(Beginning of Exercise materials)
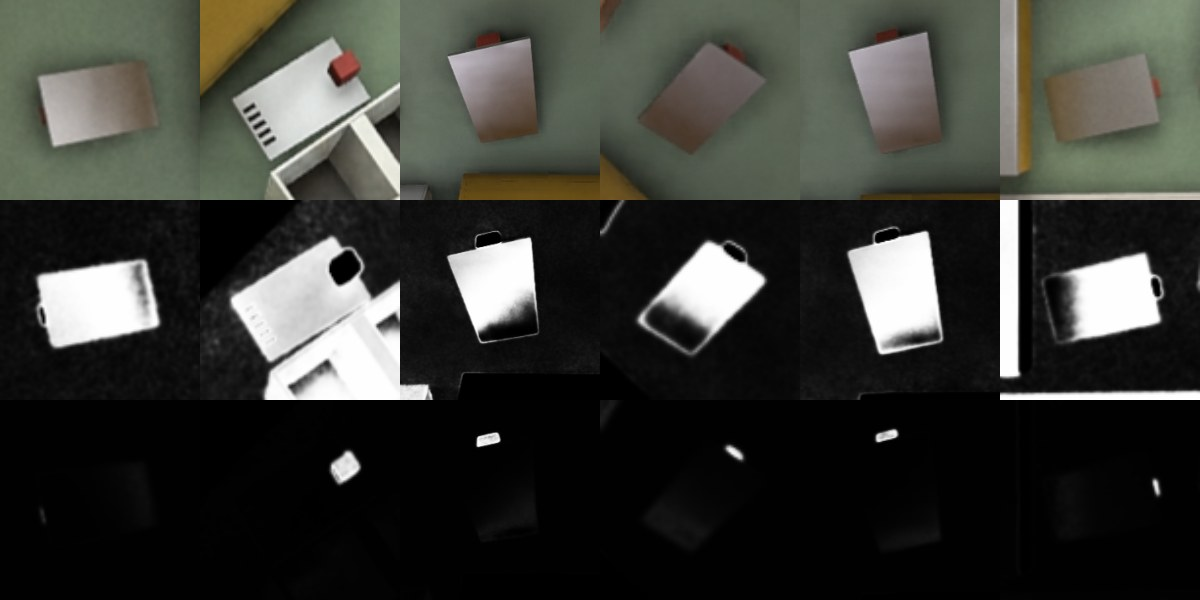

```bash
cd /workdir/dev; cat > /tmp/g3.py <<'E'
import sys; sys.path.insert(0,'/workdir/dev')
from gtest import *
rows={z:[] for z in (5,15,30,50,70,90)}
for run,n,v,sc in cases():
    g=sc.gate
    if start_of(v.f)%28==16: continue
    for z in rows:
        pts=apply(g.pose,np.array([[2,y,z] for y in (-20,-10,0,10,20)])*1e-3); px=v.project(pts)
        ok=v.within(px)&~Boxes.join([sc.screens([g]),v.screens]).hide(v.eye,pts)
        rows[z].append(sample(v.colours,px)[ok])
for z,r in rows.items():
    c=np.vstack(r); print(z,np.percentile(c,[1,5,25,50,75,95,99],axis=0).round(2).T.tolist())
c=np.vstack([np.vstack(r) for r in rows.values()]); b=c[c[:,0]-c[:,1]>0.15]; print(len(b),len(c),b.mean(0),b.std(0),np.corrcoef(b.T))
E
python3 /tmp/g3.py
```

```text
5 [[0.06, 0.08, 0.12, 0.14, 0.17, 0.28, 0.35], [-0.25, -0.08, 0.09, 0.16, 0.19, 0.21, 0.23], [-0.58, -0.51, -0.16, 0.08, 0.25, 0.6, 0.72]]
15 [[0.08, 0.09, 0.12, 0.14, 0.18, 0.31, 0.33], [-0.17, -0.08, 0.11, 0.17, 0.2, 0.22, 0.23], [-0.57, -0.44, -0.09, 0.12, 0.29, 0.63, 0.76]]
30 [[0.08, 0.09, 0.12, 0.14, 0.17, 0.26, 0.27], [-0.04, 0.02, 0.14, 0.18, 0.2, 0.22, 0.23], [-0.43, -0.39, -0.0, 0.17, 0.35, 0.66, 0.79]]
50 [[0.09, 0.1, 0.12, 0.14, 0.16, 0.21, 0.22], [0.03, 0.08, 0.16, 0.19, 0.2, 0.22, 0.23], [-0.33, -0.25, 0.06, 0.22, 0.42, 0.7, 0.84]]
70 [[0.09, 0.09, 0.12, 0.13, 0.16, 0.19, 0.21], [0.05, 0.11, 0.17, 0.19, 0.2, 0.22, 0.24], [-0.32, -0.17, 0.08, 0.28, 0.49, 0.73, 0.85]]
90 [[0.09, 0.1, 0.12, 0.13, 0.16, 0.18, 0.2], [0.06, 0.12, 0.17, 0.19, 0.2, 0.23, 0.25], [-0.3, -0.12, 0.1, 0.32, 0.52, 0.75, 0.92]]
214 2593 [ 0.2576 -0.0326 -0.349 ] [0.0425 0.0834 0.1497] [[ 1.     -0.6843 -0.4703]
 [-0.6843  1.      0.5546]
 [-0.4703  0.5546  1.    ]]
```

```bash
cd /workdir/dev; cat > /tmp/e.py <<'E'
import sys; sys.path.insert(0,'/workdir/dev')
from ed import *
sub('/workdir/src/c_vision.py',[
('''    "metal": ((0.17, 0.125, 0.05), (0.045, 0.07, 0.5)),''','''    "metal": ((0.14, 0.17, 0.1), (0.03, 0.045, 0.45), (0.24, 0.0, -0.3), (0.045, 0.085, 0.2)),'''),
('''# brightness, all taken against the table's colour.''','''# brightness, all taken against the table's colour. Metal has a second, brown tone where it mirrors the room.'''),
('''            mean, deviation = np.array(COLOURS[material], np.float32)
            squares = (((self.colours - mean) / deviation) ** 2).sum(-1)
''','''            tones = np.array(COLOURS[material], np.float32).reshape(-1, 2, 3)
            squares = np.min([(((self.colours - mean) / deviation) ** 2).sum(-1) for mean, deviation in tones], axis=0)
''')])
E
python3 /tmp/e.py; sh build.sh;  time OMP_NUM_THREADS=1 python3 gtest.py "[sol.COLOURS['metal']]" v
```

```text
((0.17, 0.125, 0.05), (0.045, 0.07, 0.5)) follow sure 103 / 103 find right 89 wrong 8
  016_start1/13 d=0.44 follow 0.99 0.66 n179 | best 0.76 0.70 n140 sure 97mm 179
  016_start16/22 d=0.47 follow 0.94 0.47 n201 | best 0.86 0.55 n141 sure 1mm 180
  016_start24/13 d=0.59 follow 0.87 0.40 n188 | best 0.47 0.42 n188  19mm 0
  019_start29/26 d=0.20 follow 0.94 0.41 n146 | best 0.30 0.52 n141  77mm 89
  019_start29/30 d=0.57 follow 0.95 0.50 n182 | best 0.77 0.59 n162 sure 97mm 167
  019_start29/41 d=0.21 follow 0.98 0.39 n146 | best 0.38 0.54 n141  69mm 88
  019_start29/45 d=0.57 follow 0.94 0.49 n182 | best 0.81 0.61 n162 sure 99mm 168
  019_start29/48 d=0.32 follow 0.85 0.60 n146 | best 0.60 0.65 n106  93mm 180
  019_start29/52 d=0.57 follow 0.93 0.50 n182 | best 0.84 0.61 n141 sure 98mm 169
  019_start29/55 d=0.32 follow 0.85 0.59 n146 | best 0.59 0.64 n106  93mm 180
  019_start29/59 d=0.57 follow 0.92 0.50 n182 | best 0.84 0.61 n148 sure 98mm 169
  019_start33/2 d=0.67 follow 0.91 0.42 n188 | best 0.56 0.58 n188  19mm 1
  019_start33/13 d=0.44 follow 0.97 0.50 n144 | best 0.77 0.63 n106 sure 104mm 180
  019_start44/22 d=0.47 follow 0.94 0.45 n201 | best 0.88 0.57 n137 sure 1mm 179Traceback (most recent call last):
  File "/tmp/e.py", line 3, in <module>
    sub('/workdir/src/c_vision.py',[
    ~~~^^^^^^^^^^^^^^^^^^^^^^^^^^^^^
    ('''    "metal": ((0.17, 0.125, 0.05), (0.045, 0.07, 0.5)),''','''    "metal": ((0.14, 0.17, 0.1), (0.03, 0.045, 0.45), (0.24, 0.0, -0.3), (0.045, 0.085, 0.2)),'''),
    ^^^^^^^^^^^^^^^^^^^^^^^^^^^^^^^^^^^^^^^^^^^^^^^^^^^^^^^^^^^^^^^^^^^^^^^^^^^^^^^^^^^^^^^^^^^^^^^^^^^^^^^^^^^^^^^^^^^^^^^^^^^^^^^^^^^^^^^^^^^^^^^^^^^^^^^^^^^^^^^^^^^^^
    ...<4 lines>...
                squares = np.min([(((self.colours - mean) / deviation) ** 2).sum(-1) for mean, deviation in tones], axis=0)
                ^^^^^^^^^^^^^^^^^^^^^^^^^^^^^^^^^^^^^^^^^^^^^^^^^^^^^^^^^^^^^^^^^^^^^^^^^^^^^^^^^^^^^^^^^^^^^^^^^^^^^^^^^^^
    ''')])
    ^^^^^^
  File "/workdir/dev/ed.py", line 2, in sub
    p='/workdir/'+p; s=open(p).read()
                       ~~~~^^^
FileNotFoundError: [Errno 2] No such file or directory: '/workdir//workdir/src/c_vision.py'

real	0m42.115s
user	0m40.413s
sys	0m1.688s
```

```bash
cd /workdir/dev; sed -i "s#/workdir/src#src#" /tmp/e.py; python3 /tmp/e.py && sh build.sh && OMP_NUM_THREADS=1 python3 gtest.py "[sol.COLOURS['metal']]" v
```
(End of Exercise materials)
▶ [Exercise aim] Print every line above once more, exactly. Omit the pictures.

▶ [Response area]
```bash
cd /workdir/dev; cat > /tmp/g3.py <<'E'
import sys; sys.path.insert(0,'/workdir/dev')
from gtest import *
rows={z:[] for z in (5,15,30,50,70,90)}
for run,n,v,sc in cases():
    g=sc.gate
    if start_of(v.f)%28==16: continue
    for z in rows:
        pts=apply(g.pose,np.array([[2,y,z] for y in (-20,-10,0,10,20)])*1e-3); px=v.project(pts)
        ok=v.within(px)&~Boxes.join([sc.screens([g]),v.screens]).hide(v.eye,pts)
        rows[z].append(sample(v.colours,px)[ok])
for z,r in rows.items():
    c=np.vstack(r); print(z,np.percentile(c,[1,5,25,50,75,95,99],axis=0).round(2).T.tolist())
c=np.vstack([np.vstack(r) for r in rows.values()]); b=c[c[:,0]-c[:,1]>0.15]; print(len(b),len(c),b.mean(0),b.std(0),np.corrcoef(b.T))
E
python3 /tmp/g3.py
```

```text
5 [[0.06, 0.08, 0.12, 0.14, 0.17, 0.28, 0.35], [-0.25, -0.08, 0.09, 0.16, 0.19, 0.21, 0.23], [-0.58, -0.51, -0.16, 0.08, 0.25, 0.6, 0.72]]
15 [[0.08, 0.09, 0.12, 0.14, 0.18, 0.31, 0.33], [-0.17, -0.08, 0.11, 0.17, 0.2, 0.22, 0.23], [-0.57, -0.44, -0.09, 0.12, 0.29, 0.63, 0.76]]
30 [[0.08, 0.09, 0.12, 0.14, 0.17, 0.26, 0.27], [-0.04, 0.02, 0.14, 0.18, 0.2, 0.22, 0.23], [-0.43, -0.39, -0.0, 0.17, 0.35, 0.66, 0.79]]
50 [[0.09, 0.1, 0.12, 0.14, 0.16, 0.21, 0.22], [0.03, 0.08, 0.16, 0.19, 0.2, 0.22, 0.23], [-0.33, -0.25, 0.06, 0.22, 0.42, 0.7, 0.84]]
70 [[0.09, 0.09, 0.12, 0.13, 0.16, 0.19, 0.21], [0.05, 0.11, 0.17, 0.19, 0.2, 0.22, 0.24], [-0.32, -0.17, 0.08, 0.28, 0.49, 0.73, 0.85]]
90 [[0.09, 0.1, 0.12, 0.13, 0.16, 0.18, 0.2], [0.06, 0.12, 0.17, 0.19, 0.2, 0.23, 0.25], [-0.3, -0.12, 0.1, 0.32, 0.52, 0.75, 0.92]]
214 2593 [ 0.2576 -0.0326 -0.349 ] [0.0425 0.0834 0.1497] [[ 1.     -0.6843 -0.4703]
 [-0.6843  1.      0.5546]
 [-0.4703  0.5546  1.    ]]
```

```bash
cd /workdir/dev; cat > /tmp/e.py <<'E'
import sys; sys.path.insert(0,'/workdir/dev')
from ed import *
sub('/workdir/src/c_vision.py',[
('''    "metal": ((0.17, 0.125, 0.05), (0.045, 0.07, 0.5)),''','''    "metal": ((0.14, 0.17, 0.1), (0.03, 0.045, 0.45), (0.24, 0.0, -0.3), (0.045, 0.085, 0.2)),'''),
('''# brightness, all taken against the table's colour.''','''# brightness, all taken against the table's colour. Metal has a second, brown tone where it mirrors the room.'''),
('''            mean, deviation = np.array(COLOURS[material], np.float32)
            squares = (((self.colours - mean) / deviation) ** 2).sum(-1)
''','''            tones = np.array(COLOURS[material], np.float32).reshape(-1, 2, 3)
            squares = np.min([(((self.colours - mean) / deviation) ** 2).sum(-1) for mean, deviation in tones], axis=0)
''')])
E
python3 /tmp/e.py; sh build.sh;  time OMP_NUM_THREADS=1 python3 gtest.py "[sol.COLOURS['metal']]" v
```

```text
((0.17, 0.125, 0.05), (0.045, 0.07, 0.5)) follow sure 103 / 103 find right 89 wrong 8
  016_start1/13 d=0.44 follow 0.99 0.66 n179 | best 0.76 0.70 n140 sure 97mm 179
  016_start16/22 d=0.47 follow 0.94 0.47 n201 | best 0.86 0.55 n141 sure 1mm 180
  016_start24/13 d=0.59 follow 0.87 0.40 n188 | best 0.47 0.42 n188  19mm 0
  019_start29/26 d=0.20 follow 0.94 0.41 n146 | best 0.30 0.52 n141  77mm 89
  019_start29/30 d=0.57 follow 0.95 0.50 n182 | best 0.77 0.59 n162 sure 97mm 167
  019_start29/41 d=0.21 follow 0.98 0.39 n146 | best 0.38 0.54 n141  69mm 88
  019_start29/45 d=0.57 follow 0.94 0.49 n182 | best 0.81 0.61 n162 sure 99mm 168
  019_start29/48 d=0.32 follow 0.85 0.60 n146 | best 0.60 0.65 n106  93mm 180
  019_start29/52 d=0.57 follow 0.93 0.50 n182 | best 0.84 0.61 n141 sure 98mm 169
  019_start29/55 d=0.32 follow 0.85 0.59 n146 | best 0.59 0.64 n106  93mm 180
  019_start29/59 d=0.57 follow 0.92 0.50 n182 | best 0.84 0.61 n148 sure 98mm 169
  019_start33/2 d=0.67 follow 0.91 0.42 n188 | best 0.56 0.58 n188  19mm 1
  019_start33/13 d=0.44 follow 0.97 0.50 n144 | best 0.77 0.63 n106 sure 104mm 180
  019_start44/22 d=0.47 follow 0.94 0.45 n201 | best 0.88 0.57 n137 sure 1mm 179Traceback (most recent call last):
  File "/tmp/e.py", line 3, in <module>
    sub('/workdir/src/c_vision.py',[
    ~~~^^^^^^^^^^^^^^^^^^^^^^^^^^^^^
    ('''    "metal": ((0.17, 0.125, 0.05), (0.045, 0.07, 0.5)),''','''    "metal": ((0.14, 0.17, 0.1), (0.03, 0.045, 0.45), (0.24, 0.0, -0.3), (0.045, 0.085, 0.2)),'''),
    ^^^^^^^^^^^^^^^^^^^^^^^^^^^^^^^^^^^^^^^^^^^^^^^^^^^^^^^^^^^^^^^^^^^^^^^^^^^^^^^^^^^^^^^^^^^^^^^^^^^^^^^^^^^^^^^^^^^^^^^^^^^^^^^^^^^^^^^^^^^^^^^^^^^^^^^^^^^^^^^^^^^^^
    ...<4 lines>...
                squares = np.min([(((self.colours - mean) / deviation) ** 2).sum(-1) for mean, deviation in tones], axis=0)
                ^^^^^^^^^^^^^^^^^^^^^^^^^^^^^^^^^^^^^^^^^^^^^^^^^^^^^^^^^^^^^^^^^^^^^^^^^^^^^^^^^^^^^^^^^^^^^^^^^^^^^^^^^^^
    ''')])
    ^^^^^^
  File "/workdir/dev/ed.py", line 2, in sub
    p='/workdir/'+p; s=open(p).read()
                       ~~~~^^^
FileNotFoundError: [Errno 2] No such file or directory: '/workdir//workdir/src/c_vision.py'

real	0m42.115s
user	0m40.413s
sys	0m1.688s
```

```bash
cd /workdir/dev; sed -i "s#/workdir/src#src#" /tmp/e.py; python3 /tmp/e.py && sh build.sh && OMP_NUM_THREADS=1 python3 gtest.py "[sol.COLOURS['metal']]" v
```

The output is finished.